そして最終的にタイを選ぶ理由は、物価の安さではなく、タイの文化や空気が自分に合うと感じられるかどうかであってほしいと思います。

7. タイ移住に関するよくある質問(Q&A)

ヨーロッパの運河沿いの街並み

タイ移住についてよくある質問をまとめました。

Q1. タイ移住に必要な貯金はいくらですか?

選ぶビザや働き方によって幅がありますが、初期費用と半年分の生活費を合わせて150万〜300万円程度が一つの目安です。収入源をすでに持っているかどうかで、必要な貯金額は大きく変わります。

Q2. タイ語ができないと生活は難しいですか?

バンコクであれば英語や日本語でも生活は十分に成り立ちます。語学力よりも、まずは自分で稼ぐ手段を持っているかどうかのほうが優先度は高いといえます。

Q3. タイの永住権は取得できますか?

4章で触れた通り、年間100人枠・タイ語面接など、ハードルは決して低くありません。永住権の取りやすさを重視する場合は、他国の移住ルートと比較してみることをおすすめします。詳しくは海外移住おすすめの国10選もあわせてご覧ください。

Q4. 50歳未満でも長期滞在できますか?

教育ビザ(ED)・DTV・タイランドプリビレッジ・就労ビザなど、複数の選択肢があります。詳しくは2章をご覧ください。
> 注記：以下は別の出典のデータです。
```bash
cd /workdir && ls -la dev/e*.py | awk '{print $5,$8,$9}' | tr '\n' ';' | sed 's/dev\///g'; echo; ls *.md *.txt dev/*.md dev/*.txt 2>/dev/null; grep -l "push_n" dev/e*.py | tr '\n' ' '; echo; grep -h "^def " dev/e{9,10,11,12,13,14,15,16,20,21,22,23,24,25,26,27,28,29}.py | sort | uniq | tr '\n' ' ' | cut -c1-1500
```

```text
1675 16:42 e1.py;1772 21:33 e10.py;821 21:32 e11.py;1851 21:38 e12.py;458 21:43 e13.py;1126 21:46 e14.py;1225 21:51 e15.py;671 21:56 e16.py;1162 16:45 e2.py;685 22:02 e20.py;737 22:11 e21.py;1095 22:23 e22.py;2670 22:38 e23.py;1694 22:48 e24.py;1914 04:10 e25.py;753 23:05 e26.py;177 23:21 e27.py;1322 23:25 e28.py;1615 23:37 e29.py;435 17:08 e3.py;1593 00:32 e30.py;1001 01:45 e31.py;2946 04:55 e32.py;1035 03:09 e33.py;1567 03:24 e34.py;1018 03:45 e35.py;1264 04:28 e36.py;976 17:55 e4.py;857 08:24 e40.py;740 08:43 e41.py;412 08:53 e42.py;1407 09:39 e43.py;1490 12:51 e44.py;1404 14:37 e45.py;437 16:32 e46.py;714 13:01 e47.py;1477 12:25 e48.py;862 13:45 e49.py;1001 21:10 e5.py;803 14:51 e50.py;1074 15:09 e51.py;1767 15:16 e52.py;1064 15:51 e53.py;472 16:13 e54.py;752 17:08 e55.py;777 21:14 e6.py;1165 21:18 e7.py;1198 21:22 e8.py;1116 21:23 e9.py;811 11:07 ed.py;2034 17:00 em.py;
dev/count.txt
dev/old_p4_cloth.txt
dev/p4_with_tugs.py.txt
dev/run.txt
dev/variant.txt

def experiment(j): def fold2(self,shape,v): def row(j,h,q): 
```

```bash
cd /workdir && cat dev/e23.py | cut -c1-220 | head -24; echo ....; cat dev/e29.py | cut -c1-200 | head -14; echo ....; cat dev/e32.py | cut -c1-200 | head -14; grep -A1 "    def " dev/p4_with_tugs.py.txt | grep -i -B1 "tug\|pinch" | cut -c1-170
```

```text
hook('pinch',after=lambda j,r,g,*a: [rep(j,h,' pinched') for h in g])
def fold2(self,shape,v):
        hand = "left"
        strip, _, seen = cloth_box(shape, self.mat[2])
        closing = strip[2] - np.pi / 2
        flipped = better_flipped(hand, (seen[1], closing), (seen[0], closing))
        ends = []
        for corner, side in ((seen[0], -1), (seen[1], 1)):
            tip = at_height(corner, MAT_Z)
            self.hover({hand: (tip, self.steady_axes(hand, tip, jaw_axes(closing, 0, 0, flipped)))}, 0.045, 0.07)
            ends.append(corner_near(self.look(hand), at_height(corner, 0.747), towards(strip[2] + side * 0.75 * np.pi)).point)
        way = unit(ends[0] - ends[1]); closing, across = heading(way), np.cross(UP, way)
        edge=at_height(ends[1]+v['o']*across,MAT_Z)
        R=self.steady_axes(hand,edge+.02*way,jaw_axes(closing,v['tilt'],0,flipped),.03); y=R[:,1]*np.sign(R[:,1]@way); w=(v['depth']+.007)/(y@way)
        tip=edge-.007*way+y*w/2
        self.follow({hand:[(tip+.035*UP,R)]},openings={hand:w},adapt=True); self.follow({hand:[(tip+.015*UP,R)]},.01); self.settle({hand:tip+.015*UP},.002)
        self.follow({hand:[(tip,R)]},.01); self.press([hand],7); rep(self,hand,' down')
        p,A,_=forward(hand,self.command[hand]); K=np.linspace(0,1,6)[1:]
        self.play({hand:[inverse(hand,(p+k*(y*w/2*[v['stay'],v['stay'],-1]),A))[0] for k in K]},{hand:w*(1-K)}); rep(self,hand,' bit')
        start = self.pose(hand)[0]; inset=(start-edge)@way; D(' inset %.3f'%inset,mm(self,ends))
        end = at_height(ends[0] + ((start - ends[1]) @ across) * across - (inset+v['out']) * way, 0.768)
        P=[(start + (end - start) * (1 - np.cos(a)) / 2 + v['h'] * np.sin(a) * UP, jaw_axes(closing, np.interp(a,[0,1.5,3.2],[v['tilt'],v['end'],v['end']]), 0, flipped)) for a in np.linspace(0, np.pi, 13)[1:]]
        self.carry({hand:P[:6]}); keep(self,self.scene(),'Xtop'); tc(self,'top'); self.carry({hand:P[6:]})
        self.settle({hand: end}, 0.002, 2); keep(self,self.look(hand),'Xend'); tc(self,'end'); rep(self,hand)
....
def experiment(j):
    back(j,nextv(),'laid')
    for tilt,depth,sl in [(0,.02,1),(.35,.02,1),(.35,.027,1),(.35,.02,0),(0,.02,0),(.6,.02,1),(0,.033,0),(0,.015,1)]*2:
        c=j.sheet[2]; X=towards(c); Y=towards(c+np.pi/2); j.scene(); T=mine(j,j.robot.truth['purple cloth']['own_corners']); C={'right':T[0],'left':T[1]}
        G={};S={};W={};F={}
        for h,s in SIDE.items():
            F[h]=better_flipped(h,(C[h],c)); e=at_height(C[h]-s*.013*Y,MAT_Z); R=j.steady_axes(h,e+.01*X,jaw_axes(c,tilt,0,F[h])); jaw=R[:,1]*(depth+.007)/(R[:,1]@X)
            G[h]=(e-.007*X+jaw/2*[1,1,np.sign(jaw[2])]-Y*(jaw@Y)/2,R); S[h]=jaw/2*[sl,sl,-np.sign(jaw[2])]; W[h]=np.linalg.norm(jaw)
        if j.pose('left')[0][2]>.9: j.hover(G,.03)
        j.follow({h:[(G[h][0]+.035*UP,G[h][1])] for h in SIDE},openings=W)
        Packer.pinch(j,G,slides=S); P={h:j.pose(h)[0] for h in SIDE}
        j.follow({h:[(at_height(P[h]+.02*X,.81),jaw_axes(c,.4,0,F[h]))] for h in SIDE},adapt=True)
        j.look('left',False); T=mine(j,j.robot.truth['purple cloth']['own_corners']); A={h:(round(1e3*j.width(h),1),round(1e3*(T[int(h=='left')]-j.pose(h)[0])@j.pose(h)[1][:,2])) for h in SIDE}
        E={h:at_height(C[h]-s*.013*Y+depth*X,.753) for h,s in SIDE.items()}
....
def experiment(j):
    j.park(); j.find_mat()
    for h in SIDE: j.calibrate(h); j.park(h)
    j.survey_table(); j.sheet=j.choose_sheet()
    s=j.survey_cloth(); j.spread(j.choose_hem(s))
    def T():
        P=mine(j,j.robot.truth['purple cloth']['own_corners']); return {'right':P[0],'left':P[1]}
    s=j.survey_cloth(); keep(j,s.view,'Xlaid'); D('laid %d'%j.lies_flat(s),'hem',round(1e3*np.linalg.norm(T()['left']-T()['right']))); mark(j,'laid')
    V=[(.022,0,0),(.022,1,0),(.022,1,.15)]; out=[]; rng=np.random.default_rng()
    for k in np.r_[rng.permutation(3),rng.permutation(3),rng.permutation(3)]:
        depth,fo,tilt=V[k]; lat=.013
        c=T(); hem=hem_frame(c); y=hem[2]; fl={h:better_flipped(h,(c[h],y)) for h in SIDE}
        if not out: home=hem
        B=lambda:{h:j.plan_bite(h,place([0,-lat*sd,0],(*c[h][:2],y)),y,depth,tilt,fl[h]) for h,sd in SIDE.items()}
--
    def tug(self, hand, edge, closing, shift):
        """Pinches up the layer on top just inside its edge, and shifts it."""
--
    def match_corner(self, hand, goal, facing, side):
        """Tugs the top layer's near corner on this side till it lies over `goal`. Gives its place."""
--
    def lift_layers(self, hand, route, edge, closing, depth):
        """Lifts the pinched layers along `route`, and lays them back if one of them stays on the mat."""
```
Q5. 日本人がタイで仕事を見つけるにはどうすればいいですか?

現地採用、リモートワーク、個人起業の3つが主な選択肢です。それぞれの特徴は6章で解説した通りです。

まとめ|タイ移住は「安さ」ではなく「稼ぐ力」とセットで考える

タイ移住は、物価の安さや気候の良さ、厚みのある日本人コミュニティなど、多くの魅力を持つ選択肢です。一方で、永住権取得のハードルの高さや物価上昇、大気汚染など、事前に理解しておくべき注意点も存在します。50歳未満の現役世代にとっては、リタイアメントビザに頼らず、DTVなどを活用しながら自分で稼ぐ力を育てていく視点が欠かせません。